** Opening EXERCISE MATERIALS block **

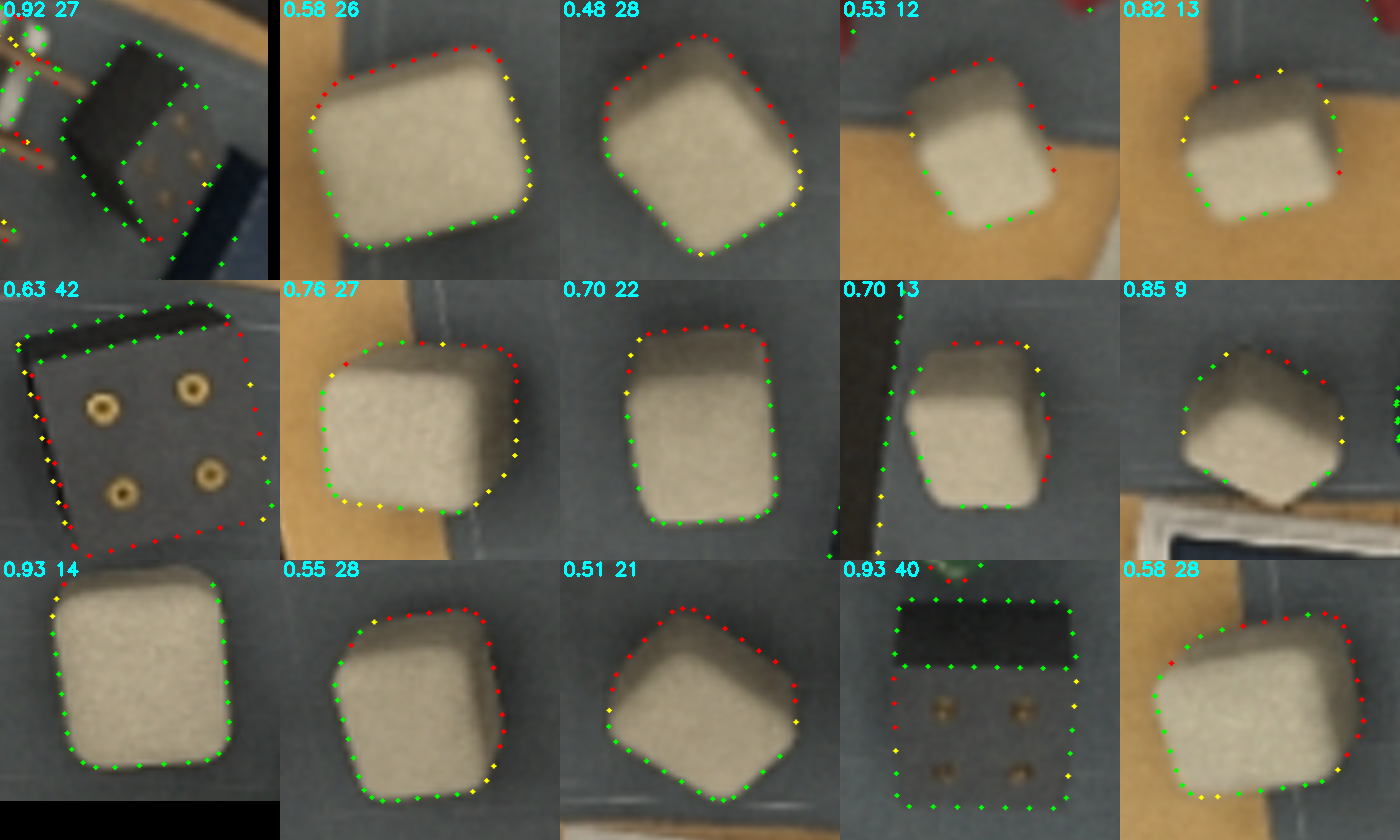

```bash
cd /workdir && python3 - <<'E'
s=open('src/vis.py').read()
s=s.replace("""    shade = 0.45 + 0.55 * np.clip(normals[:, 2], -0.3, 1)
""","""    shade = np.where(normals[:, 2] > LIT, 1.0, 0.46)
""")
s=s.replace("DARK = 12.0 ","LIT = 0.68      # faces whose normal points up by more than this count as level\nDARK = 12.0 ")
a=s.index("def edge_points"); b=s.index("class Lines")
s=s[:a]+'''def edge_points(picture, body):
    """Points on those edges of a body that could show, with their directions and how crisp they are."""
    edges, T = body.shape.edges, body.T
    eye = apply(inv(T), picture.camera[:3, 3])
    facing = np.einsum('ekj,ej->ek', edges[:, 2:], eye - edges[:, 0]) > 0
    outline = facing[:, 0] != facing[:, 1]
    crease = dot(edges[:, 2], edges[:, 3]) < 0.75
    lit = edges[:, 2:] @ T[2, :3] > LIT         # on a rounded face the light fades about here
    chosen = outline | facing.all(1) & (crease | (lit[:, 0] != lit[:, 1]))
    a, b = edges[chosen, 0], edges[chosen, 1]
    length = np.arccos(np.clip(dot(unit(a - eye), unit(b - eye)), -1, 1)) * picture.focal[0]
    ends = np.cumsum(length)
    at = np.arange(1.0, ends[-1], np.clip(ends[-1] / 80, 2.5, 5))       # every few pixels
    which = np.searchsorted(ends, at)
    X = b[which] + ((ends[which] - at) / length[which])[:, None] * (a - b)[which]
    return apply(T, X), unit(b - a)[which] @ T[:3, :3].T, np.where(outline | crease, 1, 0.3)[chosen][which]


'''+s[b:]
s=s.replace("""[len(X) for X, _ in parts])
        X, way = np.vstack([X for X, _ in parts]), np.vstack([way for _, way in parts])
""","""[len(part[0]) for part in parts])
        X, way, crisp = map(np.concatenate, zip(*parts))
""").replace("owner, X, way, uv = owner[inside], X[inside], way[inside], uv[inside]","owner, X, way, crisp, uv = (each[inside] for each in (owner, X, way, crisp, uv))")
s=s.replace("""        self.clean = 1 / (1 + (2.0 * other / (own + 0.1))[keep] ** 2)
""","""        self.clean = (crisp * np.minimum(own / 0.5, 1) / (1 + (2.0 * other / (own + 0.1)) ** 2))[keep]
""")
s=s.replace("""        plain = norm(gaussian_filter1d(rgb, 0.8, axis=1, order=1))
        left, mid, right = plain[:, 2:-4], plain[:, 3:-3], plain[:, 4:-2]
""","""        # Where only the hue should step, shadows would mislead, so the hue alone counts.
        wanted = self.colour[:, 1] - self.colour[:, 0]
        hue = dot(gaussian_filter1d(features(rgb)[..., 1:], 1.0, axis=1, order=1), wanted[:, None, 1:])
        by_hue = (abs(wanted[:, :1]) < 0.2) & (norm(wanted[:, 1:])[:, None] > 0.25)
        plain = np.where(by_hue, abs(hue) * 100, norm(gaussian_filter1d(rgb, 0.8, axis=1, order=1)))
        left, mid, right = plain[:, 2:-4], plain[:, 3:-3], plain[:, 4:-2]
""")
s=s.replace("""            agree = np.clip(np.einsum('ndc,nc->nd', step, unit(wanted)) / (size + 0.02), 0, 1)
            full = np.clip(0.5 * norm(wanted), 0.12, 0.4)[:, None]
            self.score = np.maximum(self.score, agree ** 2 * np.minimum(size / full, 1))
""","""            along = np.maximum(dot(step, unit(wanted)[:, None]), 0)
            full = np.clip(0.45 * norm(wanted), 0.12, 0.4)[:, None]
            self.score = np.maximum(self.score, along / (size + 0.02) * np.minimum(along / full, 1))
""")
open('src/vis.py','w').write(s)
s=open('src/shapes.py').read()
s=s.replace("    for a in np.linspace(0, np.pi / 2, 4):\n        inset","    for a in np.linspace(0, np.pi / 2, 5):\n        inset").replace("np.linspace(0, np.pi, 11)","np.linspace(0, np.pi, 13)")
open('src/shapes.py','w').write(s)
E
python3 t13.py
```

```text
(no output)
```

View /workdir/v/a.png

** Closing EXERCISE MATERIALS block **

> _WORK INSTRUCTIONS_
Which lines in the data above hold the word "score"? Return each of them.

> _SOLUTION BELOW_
            self.score = np.maximum(self.score, agree ** 2 * np.minimum(size / full, 1))
            self.score = np.maximum(self.score, along / (size + 0.02) * np.minimum(along / full, 1))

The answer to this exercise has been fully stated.